The commission additionally questioned the use of the new securitization law.

“Kentucky Power’s request would alter the recovery mechanism for non-FAC eligible purchased power costs and is not an appropriate use of deferral accounting,” the order said. “The existence of securitization legislation does not preempt the commission’s broad authority related to regulatory assets and is not sufficient justification to defer expenses. In fact, securitization is only available for expenses for which deferral accounting has already been approved by the commission. Thus, it does not impact the commission’s decision on whether to grant deferrals.”

In a joint protest, the Kentucky Industrial Utility Customers and the Attorney General’s Office of Rate Intervention argued that Kentucky Power’s request was contrary to the FAC regulations and would preempt the six-month review of the clause — components of which both companies are protesting — and an administrative case investigating the FAC. The protest also posited that purchased power costs should be recovered through a base rate filing, rather than the FAC.

In an email to RTO Insider, Kentucky Power spokesperson Sarah Nusbaum said the company disagrees with the commission’s findings, arguing that purchasing power during Winter Storm Elliott was more affordable than a long-term contract and that the company’s decisions maintained reliability.

“Generation resources are selected based on least-cost principles, and it was less expensive to purchase energy when needed as compared to a long-term purchase power agreement,” Nusbaum said. “Regarding the penalty statute, we do respectfully disagree that the penalty statute is implicated here. We kept the lights on during a record storm and did not willfully violate any Kentucky law, regulation or KPSC order.”

Nusbaum said allowing the company to issue securitization bonds would have reduced carrying costs for the storm expenses and effectively reduced the interest rate compared with recovering those expenses through base rates. The company included securitization bonds in its June 29 base rate filing — along with other strategies for deferring the expenses — with the aim of reducing the immediate impact on ratepayers’ bills.

“Securitization was not the only method we used to reduce rate impact in this case,” Nusbaum said. “Kentucky Power is seeking a lower return-on-equity than was recommended by our expert witness, not proposing to increase depreciation rates, and extending the life of existing meters rather than replacing them with new meters.
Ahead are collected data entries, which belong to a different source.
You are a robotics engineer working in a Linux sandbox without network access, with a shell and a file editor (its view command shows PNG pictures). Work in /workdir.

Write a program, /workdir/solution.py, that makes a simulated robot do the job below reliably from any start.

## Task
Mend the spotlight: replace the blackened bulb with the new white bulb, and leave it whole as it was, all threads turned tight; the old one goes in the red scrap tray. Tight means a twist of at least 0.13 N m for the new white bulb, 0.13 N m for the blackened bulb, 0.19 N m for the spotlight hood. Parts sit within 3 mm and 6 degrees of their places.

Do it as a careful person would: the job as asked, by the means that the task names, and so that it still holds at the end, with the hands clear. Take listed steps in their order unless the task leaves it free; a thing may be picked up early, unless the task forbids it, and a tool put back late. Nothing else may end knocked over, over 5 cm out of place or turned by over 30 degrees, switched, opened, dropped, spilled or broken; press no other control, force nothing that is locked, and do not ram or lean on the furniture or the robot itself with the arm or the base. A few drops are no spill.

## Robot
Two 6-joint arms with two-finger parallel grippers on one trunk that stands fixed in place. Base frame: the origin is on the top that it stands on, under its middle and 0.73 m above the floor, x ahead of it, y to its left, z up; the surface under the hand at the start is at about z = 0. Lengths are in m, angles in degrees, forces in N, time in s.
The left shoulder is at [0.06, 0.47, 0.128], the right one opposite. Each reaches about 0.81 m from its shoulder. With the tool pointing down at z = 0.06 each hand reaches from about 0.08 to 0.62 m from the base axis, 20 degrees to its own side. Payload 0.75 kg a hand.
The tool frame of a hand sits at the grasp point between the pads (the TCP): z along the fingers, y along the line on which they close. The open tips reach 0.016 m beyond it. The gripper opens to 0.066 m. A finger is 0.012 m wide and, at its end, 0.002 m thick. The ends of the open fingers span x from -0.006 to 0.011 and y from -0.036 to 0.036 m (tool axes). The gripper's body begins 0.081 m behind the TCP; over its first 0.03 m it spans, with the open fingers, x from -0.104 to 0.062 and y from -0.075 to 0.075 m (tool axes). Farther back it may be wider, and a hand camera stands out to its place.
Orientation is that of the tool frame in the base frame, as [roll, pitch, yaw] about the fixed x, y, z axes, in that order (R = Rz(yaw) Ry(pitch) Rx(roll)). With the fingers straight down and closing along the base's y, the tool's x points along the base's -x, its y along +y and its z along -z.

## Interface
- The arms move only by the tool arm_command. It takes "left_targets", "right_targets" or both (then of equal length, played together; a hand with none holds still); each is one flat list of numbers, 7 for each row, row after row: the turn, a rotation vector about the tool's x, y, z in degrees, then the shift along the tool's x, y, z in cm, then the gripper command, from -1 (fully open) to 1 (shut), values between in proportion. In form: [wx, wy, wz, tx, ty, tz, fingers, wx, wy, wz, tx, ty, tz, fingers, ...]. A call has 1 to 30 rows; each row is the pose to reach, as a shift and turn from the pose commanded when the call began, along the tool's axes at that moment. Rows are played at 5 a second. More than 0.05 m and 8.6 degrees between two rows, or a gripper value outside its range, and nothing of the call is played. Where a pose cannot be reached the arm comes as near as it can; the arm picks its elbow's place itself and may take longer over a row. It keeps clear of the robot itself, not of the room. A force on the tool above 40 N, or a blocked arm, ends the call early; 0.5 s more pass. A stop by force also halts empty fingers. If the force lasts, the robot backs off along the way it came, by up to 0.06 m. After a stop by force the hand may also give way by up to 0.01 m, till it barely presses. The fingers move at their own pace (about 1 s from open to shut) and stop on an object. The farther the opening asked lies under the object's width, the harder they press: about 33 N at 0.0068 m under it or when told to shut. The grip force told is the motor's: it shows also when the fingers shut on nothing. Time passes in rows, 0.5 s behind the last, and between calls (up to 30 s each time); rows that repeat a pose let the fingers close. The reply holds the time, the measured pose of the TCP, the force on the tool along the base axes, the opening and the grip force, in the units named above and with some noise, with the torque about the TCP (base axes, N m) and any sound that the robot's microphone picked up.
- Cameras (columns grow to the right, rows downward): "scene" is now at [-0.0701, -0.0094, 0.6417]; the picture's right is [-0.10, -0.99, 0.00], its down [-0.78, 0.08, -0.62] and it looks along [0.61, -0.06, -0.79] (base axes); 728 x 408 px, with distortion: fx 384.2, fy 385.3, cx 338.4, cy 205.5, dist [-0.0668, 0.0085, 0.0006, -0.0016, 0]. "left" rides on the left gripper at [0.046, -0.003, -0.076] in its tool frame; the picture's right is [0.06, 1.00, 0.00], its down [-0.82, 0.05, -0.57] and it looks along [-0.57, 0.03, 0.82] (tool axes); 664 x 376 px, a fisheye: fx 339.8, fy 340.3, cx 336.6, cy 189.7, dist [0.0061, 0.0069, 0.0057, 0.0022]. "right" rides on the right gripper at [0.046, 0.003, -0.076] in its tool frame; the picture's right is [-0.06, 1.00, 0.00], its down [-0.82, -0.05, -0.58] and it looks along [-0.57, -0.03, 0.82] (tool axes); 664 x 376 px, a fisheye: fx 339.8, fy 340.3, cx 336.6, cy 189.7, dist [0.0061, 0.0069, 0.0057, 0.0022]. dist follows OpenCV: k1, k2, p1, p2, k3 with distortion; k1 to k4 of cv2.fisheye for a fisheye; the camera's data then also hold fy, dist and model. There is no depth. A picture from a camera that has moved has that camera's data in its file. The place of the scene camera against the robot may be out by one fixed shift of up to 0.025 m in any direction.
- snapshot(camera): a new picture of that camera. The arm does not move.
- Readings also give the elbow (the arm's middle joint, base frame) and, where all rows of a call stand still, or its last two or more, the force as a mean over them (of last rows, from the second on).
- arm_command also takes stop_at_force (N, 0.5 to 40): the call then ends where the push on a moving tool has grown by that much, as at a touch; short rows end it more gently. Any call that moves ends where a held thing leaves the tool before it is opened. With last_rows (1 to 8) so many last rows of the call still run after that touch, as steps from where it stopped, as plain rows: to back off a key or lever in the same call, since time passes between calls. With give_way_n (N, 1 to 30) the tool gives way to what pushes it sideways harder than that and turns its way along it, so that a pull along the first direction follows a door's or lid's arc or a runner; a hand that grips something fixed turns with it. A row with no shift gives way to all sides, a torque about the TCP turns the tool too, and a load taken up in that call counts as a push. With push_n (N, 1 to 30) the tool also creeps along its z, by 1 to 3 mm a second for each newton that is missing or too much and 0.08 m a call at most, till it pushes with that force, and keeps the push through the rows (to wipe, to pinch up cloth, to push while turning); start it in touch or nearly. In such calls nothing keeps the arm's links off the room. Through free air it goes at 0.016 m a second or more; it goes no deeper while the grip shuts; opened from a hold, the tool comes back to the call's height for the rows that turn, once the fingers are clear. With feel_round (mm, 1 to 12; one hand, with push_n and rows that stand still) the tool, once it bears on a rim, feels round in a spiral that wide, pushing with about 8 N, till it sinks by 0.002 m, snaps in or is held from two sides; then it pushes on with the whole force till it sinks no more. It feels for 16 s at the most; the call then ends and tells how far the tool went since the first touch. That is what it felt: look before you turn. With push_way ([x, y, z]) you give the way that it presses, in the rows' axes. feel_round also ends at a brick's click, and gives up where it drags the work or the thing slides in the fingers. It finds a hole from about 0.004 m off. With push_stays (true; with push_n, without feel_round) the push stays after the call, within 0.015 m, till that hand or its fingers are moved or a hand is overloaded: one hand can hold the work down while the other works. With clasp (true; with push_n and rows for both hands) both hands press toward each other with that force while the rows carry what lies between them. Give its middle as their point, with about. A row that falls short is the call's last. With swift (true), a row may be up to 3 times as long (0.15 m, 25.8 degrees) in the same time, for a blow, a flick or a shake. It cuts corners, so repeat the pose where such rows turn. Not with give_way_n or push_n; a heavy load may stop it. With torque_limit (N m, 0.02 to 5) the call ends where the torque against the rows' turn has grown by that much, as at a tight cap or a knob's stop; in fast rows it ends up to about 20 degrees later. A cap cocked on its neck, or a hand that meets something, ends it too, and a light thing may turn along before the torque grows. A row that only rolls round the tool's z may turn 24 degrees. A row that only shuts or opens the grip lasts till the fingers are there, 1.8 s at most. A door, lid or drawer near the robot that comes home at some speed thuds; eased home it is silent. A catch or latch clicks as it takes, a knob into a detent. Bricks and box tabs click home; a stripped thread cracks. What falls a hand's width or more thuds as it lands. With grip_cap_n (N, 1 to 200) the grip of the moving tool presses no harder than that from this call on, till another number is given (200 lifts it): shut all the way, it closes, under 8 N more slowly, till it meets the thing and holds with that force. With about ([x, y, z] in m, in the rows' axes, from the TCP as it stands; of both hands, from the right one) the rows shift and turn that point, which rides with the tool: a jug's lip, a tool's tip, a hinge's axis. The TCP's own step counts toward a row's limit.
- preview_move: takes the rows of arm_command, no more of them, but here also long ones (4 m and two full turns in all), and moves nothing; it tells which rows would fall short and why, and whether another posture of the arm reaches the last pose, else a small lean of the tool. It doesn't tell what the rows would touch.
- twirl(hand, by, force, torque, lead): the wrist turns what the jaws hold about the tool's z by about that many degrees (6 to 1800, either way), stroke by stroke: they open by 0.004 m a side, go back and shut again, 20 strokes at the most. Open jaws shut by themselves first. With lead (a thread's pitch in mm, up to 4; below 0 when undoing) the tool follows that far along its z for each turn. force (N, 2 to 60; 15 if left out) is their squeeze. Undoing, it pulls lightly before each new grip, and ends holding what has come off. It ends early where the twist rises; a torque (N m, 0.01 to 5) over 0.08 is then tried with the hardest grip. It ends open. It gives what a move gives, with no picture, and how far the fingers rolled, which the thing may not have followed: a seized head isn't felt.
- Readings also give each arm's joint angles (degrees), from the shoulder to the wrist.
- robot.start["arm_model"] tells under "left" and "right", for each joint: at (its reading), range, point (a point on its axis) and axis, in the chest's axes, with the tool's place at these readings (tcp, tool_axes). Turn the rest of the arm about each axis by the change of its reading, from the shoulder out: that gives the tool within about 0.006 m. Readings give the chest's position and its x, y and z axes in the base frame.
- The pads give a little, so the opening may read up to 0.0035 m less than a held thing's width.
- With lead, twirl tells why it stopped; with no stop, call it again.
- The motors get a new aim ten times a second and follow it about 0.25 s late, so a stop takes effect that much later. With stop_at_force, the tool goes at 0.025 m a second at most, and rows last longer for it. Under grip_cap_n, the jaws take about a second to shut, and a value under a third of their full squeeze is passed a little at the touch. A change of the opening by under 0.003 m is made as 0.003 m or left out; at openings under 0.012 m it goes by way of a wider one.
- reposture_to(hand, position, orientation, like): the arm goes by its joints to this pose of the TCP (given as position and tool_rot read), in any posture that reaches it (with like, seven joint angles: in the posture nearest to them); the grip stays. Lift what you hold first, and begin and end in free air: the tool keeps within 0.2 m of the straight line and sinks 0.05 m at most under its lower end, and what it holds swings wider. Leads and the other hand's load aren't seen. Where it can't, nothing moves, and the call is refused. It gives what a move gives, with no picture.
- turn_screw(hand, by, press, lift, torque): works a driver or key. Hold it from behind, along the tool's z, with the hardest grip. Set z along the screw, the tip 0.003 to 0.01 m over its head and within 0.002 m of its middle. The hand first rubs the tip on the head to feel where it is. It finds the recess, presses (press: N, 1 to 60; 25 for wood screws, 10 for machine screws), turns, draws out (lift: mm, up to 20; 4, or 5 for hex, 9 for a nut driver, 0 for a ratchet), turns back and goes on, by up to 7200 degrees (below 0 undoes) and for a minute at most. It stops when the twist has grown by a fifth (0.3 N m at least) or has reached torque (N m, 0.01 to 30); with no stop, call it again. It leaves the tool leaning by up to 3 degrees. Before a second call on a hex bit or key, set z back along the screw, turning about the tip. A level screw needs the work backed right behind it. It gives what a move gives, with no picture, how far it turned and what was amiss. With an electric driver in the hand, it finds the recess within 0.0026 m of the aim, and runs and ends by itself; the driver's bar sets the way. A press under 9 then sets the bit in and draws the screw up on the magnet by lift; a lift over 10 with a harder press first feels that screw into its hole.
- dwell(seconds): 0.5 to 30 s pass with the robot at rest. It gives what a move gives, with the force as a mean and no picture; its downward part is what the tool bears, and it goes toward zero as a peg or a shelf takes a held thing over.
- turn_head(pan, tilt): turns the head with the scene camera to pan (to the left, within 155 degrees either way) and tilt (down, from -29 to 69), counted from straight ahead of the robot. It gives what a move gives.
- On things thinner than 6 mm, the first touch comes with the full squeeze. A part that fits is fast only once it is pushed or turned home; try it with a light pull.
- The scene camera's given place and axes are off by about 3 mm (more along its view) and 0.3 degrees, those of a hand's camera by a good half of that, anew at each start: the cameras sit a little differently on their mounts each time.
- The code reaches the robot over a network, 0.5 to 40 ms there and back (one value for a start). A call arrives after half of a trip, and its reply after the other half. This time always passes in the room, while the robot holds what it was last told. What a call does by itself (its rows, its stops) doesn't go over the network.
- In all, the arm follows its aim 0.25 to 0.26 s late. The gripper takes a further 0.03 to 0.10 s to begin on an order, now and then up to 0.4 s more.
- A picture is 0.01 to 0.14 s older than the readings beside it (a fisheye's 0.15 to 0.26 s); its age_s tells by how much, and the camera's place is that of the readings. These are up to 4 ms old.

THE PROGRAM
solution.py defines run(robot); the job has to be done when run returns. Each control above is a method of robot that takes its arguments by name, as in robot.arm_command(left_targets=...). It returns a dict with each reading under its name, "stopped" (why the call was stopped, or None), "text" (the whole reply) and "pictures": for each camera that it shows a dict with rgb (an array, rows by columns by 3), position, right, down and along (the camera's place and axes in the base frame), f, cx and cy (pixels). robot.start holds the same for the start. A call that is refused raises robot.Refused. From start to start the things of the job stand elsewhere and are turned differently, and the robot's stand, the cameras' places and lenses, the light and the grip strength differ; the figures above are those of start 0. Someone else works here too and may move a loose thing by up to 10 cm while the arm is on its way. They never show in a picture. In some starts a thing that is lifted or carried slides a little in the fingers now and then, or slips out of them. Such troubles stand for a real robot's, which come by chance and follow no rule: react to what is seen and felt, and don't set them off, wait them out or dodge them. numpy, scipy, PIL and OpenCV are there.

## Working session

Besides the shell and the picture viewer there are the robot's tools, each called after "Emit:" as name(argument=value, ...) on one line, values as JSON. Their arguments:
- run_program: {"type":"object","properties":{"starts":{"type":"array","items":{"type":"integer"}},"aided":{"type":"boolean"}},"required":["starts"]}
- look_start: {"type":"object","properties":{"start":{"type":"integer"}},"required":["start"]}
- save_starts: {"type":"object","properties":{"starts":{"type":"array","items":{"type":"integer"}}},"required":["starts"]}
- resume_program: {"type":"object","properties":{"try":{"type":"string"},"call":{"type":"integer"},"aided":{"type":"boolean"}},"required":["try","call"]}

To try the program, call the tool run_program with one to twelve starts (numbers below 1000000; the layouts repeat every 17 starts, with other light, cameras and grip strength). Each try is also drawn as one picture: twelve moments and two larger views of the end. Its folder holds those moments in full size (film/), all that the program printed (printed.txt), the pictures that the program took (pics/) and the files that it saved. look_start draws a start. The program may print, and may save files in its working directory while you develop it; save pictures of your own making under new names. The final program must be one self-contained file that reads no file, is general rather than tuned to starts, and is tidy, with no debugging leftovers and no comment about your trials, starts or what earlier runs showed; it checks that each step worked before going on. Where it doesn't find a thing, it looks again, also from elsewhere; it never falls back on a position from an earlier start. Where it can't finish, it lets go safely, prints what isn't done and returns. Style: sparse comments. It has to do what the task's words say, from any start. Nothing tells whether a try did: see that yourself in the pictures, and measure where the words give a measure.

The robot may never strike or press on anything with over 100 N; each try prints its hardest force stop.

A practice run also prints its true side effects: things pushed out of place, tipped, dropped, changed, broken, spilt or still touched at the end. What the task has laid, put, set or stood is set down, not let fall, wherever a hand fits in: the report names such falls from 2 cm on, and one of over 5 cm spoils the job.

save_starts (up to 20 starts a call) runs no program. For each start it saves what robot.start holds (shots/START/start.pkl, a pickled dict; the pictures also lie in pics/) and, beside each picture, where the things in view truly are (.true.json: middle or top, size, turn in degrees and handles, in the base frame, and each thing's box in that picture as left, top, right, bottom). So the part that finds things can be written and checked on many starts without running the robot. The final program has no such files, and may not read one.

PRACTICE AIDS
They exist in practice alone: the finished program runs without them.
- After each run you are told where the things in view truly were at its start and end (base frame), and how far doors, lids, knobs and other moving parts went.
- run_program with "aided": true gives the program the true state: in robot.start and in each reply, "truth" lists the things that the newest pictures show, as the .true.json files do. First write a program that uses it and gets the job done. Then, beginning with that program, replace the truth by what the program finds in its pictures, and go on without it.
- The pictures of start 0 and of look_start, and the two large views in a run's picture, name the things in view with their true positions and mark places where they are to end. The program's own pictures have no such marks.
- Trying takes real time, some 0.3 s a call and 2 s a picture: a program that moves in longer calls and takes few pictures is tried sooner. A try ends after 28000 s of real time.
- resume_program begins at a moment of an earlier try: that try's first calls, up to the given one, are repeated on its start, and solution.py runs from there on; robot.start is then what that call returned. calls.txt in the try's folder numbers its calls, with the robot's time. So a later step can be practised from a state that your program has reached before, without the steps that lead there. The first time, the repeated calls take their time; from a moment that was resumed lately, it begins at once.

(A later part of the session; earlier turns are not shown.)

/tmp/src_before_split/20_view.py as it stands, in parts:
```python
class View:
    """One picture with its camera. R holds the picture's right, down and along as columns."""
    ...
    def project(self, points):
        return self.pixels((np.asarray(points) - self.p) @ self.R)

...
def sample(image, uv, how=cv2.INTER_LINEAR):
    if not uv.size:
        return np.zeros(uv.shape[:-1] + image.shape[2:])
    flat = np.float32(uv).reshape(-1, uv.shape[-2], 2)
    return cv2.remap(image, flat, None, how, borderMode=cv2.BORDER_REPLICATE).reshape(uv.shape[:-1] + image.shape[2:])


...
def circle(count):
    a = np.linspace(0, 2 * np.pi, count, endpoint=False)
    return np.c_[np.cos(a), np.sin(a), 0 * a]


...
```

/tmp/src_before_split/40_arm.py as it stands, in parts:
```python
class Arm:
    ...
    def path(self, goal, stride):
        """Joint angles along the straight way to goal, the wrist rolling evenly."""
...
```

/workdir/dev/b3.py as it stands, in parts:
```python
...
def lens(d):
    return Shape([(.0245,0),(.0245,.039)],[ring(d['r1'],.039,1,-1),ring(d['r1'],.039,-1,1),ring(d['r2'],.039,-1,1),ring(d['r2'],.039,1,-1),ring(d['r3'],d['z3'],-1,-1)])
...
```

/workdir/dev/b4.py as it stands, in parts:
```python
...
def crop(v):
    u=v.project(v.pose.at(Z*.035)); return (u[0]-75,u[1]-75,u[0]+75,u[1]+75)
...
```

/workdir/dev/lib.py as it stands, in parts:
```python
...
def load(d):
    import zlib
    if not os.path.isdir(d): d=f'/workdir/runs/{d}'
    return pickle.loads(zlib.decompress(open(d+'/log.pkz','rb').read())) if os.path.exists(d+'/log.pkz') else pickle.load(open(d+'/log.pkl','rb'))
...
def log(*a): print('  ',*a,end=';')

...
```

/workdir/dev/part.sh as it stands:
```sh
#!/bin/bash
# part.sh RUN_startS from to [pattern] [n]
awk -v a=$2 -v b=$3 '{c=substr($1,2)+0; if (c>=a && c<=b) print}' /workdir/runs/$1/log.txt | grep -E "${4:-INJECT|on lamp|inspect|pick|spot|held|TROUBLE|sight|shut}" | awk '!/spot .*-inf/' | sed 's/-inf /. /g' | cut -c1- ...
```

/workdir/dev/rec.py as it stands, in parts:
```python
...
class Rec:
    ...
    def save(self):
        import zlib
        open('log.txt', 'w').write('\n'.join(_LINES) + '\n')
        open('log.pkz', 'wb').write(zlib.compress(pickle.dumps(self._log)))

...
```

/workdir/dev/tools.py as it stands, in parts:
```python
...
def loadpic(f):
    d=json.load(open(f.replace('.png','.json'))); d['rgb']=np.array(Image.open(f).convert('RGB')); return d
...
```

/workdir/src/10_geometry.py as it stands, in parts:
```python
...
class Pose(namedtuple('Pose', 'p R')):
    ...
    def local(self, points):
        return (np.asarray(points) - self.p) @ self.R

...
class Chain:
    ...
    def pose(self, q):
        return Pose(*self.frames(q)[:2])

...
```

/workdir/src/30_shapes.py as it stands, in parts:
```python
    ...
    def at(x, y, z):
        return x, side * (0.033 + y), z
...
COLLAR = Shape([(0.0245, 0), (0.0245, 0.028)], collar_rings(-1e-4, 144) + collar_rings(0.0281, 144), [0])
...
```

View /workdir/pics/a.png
Additionally, several low-income benefits are proposed in this case, including an optional seasonal tariff to help reduce winter bills, an expansion of the company’s energy assistance program, and a solar garden program that directly benefits low-income customers.”

Utilities in Several States Petition Commissions for Cost Recovery

Several other utilities also are seeking approval to recover costs for expenses related to Winter Storm Elliott.

AEP spokesperson Scott Blake said the Public Service Company of Oklahoma and Appalachian Power in Virginia and West Virginia have filed to recover fuel costs, as well as costs for CCR and ELG work and other storm work.

In Kentucky, Kentucky Utilities and Louisville Gas and Electric received PSC approval for establishing a regulatory asset to recover costs related to a March 3 windstorm that caused nearly 400,000 customer outages. According to the utility’s filing, the storm resulted in around $83 million in operating, maintenance and capital costs. Total operating and maintenance costs are around $23.2 million, of which $7.8 million are included in base rates.

Though the filing sought to create a regulatory asset, it did not include securitization. The commission’s order found that the storm caused damage for which costs could not be reasonably anticipated.

“The commission finds that with regard to KU/LG&E’s request for authorization to establish deferral accounting for the repair and restoration of the Major Storm Event, the costs to repair the damaged assets are extraordinary and nonrecurring and could not have been reasonably anticipated or included in KU/LG&E’s planning,” the April 5 order said.